Restoration of membrane potential in senescent cells promotes cilia elongation. (a) Resting and maximum membrane potential (maximum achieved by incubation for 5 min with 80 mM potassium gluconate) were measured in control and senescent (20 Gy irradiation; Sen (IR)) fibroblasts using DiSBAC₂(3) dye. Depolarization is indicated by increased fluorescence. Data are represented relative to maximum. (b) Senescent cells treated as in a but in the presence or absence of 100 µM pinacidil overnight. (c and d) Senescent fibroblasts were treated with pinacidil overnight in serum-free medium. Cells were fixed and stained for acetylated tubulin (c). Percentage of cells with cilia and cilia length were quantified (d). (e) Senescent fibroblasts were starved of serum overnight and amino acids for 1 h in the presence or absence of pinacidil as indicated, lysed, and analyzed by immunoblot for mTORC1 activity. (f) Senescent fibroblasts were starved of serum overnight and amino acids for 1 h in the presence or absence of 50 µM autophagy inhibitor chloroquine (CQ), 10 µM Akt inhibitor, or both inhibitors as indicated. Cells were lysed and immunoblotted. Error bars represent SEM; all experiments, n = 3 (for immunofluorescence, at least five fields of view imaged per experimental repeat). Student’s t test performed between groups: **, P < 0.01; ***, P < 0.001; NS, not significant.
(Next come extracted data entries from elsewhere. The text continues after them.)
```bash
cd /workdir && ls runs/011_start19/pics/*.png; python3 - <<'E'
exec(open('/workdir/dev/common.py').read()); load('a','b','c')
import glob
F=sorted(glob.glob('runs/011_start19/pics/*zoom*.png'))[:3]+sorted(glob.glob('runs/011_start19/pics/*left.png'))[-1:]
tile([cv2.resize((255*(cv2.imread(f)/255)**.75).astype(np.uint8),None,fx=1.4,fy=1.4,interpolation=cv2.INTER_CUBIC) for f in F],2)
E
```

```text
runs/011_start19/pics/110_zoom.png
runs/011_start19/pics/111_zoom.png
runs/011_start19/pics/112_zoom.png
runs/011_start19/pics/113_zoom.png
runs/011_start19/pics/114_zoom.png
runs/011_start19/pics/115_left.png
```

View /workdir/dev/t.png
Bars: (main) 10 µm; (insets) 5 µm.

Figure 4.

Persistent Akt/mTORC1 signaling supports senescent cell survival and can be exploited to specifically promote cell death. (a and b) Senescent fibroblasts were starved of serum and amino acids overnight in the presence or absence of the mTOR kinase inhibitor 200 nM Torin1 (overnight), 50 µM autophagy inhibitor chloroquine (CQ; 4 h), or 10 µM Akt inhibitor (4 h) as indicated. Cells were incubated with fluorescent ReadyProbe Cell Viability reagents (a), and percentage cell death was quantified (b). (c) Control or senescent (20 Gy irradiation; Sen(IR)) fibroblasts were starved of serum and amino acids in the presence or absence of 200 nM Torin1 for 24 h. Cells were incubated with fluorescent ReadyProbe Cell Viability reagents, and cell viability was quantified (c). (d) Senescent fibroblasts were starved in the presence or absence of Torin1. Cells were lysed and analyzed for markers of apoptosis (PARP and cleaved caspase-3) and autophagy (p62 and LC3). (e) Senescent fibroblasts were starved in the presence or absence of Torin1 and chloroquine as indicated. Percentage cell death was analyzed by ReadyProbe cell viability reagents. Error bars represent SEM; for all experiments, n = 3 (for immunofluorescence, at least five fields of view imaged per experimental repeat). Student’s t test performed between groups: ***, P < 0.001; NS, not significant. Bar, 30 µm.